Костик радовался, бесновался, только что не прыгал, телячий восторг.

Апоплексического вида своей спутницы он просто не заметил.

– Подойдем ближе… Элина, я хочу тебе одну вещь сказать… важную…

И он говорил эту вещь, наверное – проникновенно, прижимая к себе ее кисть и заглядывая в глаза. Но Эль ничего не слышала. В ее горле стояла Высота, так, что не дышалось. Удивительное дело, в таком долгом слове – Высота – как с телебашни, голося, летишь – и в коротком, как выстрел, Смерть, в них букв – одинаково.

Костик не замечал, он ублюдочно не видел ничего. Это место, запретное, только-его-собственное, этот вид, горизонт, желтый сентябрьский закат – там, внизу, с трудом и импотентской дрожью еле-еле прошивающий окна, а здесь, наверху, такой свободный… – и

Костик задыхался от восторга. Он скакал, подбегал к краю бездны, зачарованный волей и смелостью. Сме(лоср)ть. Эль же тихо оседала, сползала по домику шахты лифта, пытаясь вытошнить, выкашлять из горла эту вставшую там так, что сердцу места не хватало, страшную, убойную Высоту.


V


Эль боялась спать. Здесь, мимо незнакомого поселка – на безымянной высоте, особо как-то качало; далеко внизу, по столику, и обратно, по верху, пробегали огни полустанков, и снова ничего. Как затекло тело на жестком и холодном, как напряглась шея – нужно бы поправить сумку, и.о. подушки, но страшно шевелиться. Одной рукой – судорожно

– за закорючку какую-то, за плафон. Она уже не плакала, нет, но глаза мокли, как рана, так и не переставали. Господи. Зачем она?

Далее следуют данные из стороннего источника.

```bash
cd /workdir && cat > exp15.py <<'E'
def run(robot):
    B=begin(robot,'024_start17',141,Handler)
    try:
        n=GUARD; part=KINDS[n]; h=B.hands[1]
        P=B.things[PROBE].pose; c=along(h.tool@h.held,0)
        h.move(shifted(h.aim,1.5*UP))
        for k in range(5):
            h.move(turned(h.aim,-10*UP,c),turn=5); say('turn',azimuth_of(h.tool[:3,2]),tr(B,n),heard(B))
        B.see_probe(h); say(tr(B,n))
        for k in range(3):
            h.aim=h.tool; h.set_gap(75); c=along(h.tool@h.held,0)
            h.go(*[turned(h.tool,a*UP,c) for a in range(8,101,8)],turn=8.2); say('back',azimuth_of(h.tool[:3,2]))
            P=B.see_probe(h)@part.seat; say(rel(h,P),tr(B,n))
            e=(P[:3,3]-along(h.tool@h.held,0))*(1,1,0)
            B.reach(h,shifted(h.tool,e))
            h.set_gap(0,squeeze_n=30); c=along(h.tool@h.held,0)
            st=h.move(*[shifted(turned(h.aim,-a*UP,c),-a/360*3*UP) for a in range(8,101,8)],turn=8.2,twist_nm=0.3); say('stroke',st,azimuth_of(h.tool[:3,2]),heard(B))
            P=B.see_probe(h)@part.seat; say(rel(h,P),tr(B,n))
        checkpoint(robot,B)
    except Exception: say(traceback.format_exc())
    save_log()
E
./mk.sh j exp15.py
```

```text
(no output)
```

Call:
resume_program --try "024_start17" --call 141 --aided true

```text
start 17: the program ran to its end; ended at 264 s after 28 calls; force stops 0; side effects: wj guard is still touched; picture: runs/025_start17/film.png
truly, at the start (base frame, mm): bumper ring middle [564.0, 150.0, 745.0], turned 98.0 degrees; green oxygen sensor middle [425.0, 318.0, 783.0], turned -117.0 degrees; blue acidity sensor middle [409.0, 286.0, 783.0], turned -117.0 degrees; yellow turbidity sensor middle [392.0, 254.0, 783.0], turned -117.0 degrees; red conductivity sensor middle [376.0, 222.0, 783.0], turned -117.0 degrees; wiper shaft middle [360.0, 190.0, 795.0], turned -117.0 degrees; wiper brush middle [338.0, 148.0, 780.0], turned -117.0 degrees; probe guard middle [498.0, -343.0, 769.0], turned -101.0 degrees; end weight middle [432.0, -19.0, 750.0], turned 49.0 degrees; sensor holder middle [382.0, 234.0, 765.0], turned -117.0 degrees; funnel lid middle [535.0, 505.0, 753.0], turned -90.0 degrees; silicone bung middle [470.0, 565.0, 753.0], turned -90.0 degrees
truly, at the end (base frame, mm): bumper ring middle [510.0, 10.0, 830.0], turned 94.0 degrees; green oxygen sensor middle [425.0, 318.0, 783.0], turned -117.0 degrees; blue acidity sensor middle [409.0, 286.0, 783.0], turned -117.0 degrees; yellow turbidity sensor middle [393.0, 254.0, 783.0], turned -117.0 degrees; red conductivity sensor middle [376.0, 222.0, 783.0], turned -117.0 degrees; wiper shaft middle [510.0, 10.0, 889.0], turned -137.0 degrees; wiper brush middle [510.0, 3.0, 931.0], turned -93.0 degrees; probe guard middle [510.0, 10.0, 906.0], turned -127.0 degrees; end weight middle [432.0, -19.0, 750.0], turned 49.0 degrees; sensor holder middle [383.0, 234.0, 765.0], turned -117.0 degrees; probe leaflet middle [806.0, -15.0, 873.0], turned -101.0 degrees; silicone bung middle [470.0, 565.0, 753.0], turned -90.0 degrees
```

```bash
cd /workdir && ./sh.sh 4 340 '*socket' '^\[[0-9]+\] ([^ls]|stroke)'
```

Будь ты проклят, неведомый Вельск.

Иногда со страхом ловила себя на том, что подремала, и тогда еще крепче – за закорючку потным кулаком; какой-то бред, перебиваемый огнями – как автоматные очереди, со звяком переездов.

Человек, из-за которого она во все это пустилась, темно и мерно вздымался на соседней полке, он-то точно спит, ему-то всяко не страшно. “Где ты его откопала?” – сказала сестра, встретив их на улице.

Где, где. Какая разница. Как ни банально, с Маратом-Мартином Эль познакомилась на концерте, с той только поправкой, что она-то знакомилась так впервые. Эль вообще была розовой-домашней. Отпустили на концерт ее только потому, что огромноплощадное шоу превращено было в Уфе в событие вселенского масштаба. После долгого перерыва

Zемфира выступала на малой родине.

Элина не то чтобы следила за Z, но… Излишне-сестра всей молодежи страны когда-то, Z с годами, с пластинками все дальше уходила от публики в какие-то свои, заоблачные дали, и ей было плевать, пойдет ли кто-нибудь за ней. Видно даже по тому, как она пьет воду на концерте, как запрокидывает баллон. Но все же шли и шли и за этим

“плевать”.

– Поднять тебя? – повернулся вдруг длинноволосый парень, немного сально-русый, с чем-то конским и очень мужским в лице.

Наверное, пиво ей в голову стукнуло, не надо было так лихо бутылку, но… да!

Сидя на плечах, чужих и развитых, она плыла и плавилась, от высоты и… шаткости? – гибкости! всей конструкции, от пива, струи ветра в лицо, оттого, как волшебно полоскались в воздухе электрогитары…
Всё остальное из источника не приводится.